Het dient gezegd: de verandering doet haar goed. Was 'Sugaring Seasons' een plaat die haar talent als classic folksongwriter in het verlengde van pakweg Joni Mitchell bevestigde, dan doet 'Kidsticks' niet enkel de oren spitsen, maar vooral de wenkbrauwen fronsen.

Tien songs schreef ze samen met Hung, doorgaans in de tuin van bassist Kaveh Rastegar (o.a. Kneebody en dus nu ook Kneedalus, John Legend,..). Het illustreert dat de songs de tijd kregen om langzaam te rijpen. Zoals steeds verzamelde ze een erg uiteenlopende collectie muzikanten rond zich. Deze keer zijn dat onder meer gitarist Chris Taylor, bassist Shahzad Ismaely en pianist Dustin O' Halloran. De opnames werden gemixt door David Wrench (Caribou, Hot Chip).

Weg zijn de rijke orkestraties die 'Sugaring Seasons' kenmerkten, enter de  dansvloer. De focus komt sterk te liggen op keyboards en synths. En dat valt al op bij opener Snow. Die zet meteen de erg dansbare toon. Niet dat Orton meteen de discotheken zal afschuimen, maar toch. Orton blijft in wezen wel erg knappe songs schrijven. Ze kleedt ze alleen anders in.

Het album heeft een erg dansbare feel. En ze weet het muzikale experiment zodanig te verpakken dat het aanstekelijk overkomt. Toch varieert ze haar sound voldoende. Zo ontwikkelt het donkere Moon, dat begeleid wordt door tricky baslijnen, zich gaandeweg tot een stevige dansvloer-killer. Uithangbord blijft de manier waarop ze met haar unieke, hoge stem kan uithalen. Zoals zij het zegt: "Keeps me up all night".

Toch laat ze het verleden niet volledig los. Zo horen we in Petals een echo van de psychedelische folk die haar destijds ('Trailer Park' en vooral ook Where Do I Start Where Do I Begin, de samenwerking met The Chemical Brothers) naam en faam bezorgde. Niet dat ze een foutloos parcours aflegt. Daarvoor voelt die track net iets te mager, net iets te kil en helaas ook iets te eendimensionaal aan. Als die track naar het einde volledig overstuurde sounds herbergt, dan tracht ze een beetje een gebrek aan inspiratie te maskeren.

Orton weet nochtans goed hoe ze een frisse poppy, dansbare hitsingle moet maken. Dat bewijst bijvoorbeeld 1973, een niet eens zo subtiele ode aan Grace Jones en één van de uitschieters op dit 'Kidsticks'.

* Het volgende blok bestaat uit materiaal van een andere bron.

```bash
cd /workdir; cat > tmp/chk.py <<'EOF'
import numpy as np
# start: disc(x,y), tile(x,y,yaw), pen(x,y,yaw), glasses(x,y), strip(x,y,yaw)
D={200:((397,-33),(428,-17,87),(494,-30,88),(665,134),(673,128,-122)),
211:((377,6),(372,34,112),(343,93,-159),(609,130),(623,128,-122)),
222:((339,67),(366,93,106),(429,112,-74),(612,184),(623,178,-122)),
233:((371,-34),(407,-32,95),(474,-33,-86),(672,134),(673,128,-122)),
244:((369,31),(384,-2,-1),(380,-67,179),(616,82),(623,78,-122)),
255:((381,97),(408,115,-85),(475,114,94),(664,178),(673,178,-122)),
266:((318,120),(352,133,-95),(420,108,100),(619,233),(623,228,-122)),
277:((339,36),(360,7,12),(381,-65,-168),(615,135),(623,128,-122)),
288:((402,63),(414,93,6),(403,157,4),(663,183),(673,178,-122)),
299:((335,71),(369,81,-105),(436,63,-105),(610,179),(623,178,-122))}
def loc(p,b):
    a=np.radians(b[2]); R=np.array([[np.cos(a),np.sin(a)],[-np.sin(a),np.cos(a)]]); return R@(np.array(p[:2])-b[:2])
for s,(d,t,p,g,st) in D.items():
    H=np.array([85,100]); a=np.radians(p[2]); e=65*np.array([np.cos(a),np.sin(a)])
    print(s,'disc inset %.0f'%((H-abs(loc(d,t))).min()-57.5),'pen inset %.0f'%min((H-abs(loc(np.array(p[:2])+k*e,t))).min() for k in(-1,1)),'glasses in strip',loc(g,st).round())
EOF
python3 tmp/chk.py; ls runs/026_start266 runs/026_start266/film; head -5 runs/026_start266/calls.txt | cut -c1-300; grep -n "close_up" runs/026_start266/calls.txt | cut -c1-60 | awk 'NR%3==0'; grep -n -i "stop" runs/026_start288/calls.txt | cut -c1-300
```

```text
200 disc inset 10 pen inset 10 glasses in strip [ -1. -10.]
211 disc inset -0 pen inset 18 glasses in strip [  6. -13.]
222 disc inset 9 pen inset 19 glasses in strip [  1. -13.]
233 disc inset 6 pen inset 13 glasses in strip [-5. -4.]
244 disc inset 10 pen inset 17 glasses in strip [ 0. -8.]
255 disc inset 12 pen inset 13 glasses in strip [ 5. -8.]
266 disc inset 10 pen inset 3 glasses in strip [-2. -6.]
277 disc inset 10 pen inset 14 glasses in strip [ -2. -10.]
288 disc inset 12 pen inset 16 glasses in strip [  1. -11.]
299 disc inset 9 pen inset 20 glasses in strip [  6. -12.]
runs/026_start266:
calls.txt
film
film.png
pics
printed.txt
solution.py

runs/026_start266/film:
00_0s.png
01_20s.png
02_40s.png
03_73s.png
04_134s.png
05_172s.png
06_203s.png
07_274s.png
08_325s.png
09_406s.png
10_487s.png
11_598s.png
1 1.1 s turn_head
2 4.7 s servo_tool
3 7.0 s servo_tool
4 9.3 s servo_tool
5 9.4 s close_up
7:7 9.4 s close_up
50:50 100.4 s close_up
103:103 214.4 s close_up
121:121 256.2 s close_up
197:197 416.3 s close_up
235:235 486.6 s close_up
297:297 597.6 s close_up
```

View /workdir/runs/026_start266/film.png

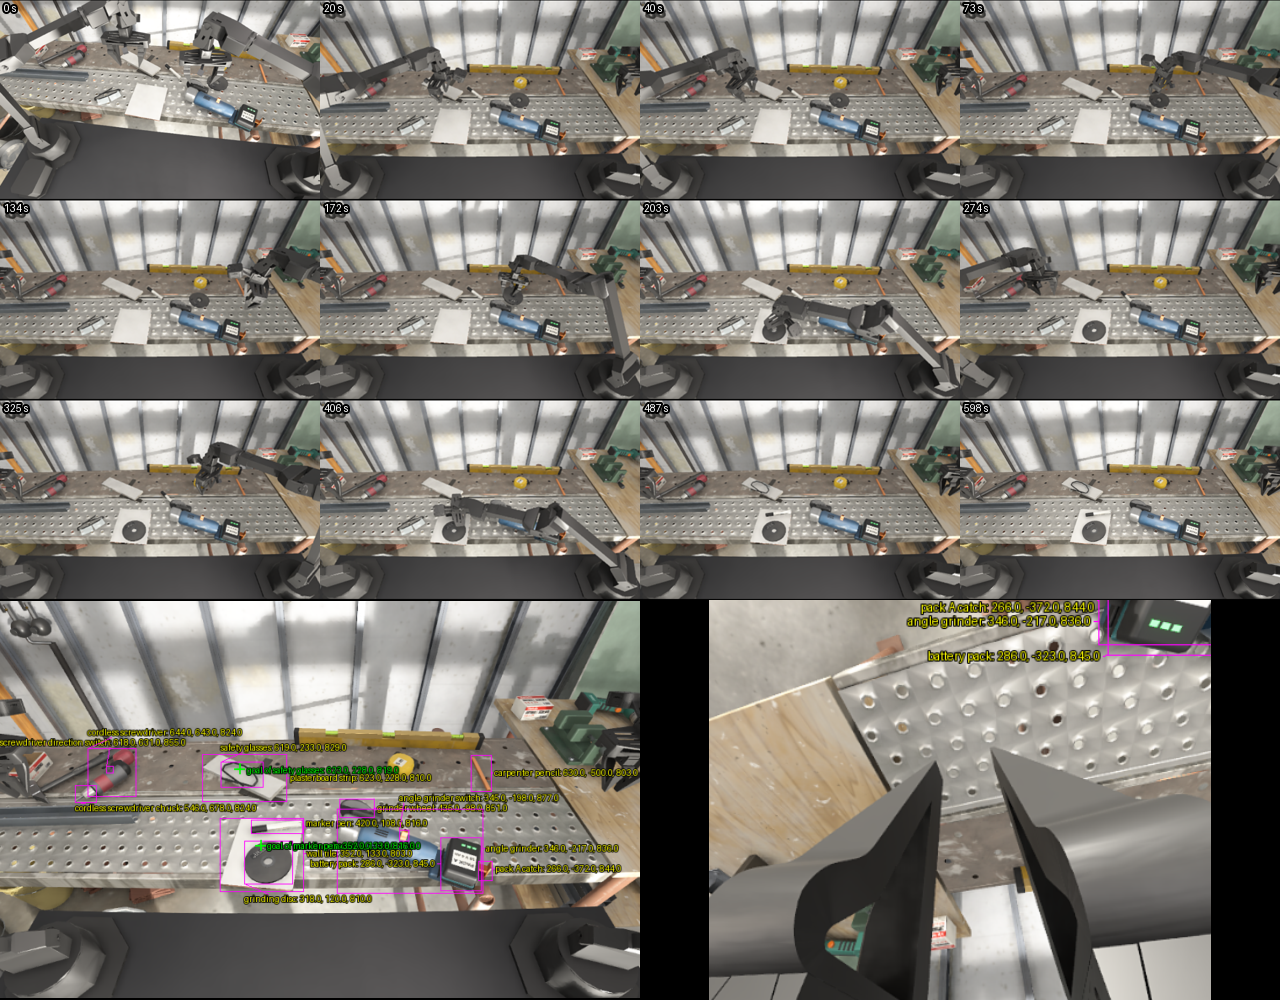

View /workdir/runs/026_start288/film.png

Een heerlijke, ontspannen eightiestrack als Wave komt niet ongelegen. En ook Dawnstar zorgt ervoor dat Orton van dit album een heerlijk trippy excursie richting elektronica maakt. Daarmee komt ze in het vaarwater van collega's als Kieran Hebden (aka Four Tet) en Red Snapper terecht. Fraai is vooral hoe ze met pakweg Falling - de betere James Bond-soundtrack - probleemloos een publiek kan verleiden.

Voor wie de koerswijziging iets te brutaal ervaart, is er het erg aardige Flesh And Blood dat nog aansluit bij haar eerdere folktronicawerk. Het is er niet echt aan te horen, maar het nieuwe album ontstond haast door toeval. Al experimenterend hervond ze de liefde voor elektronicaloops. Het zorgt voor een erg frisse samenwerking (de titeltrack bijvoorbeeld is een "Kid A"-pastiche) en doet Orton met herwonnen muzikale kracht naar voren treden.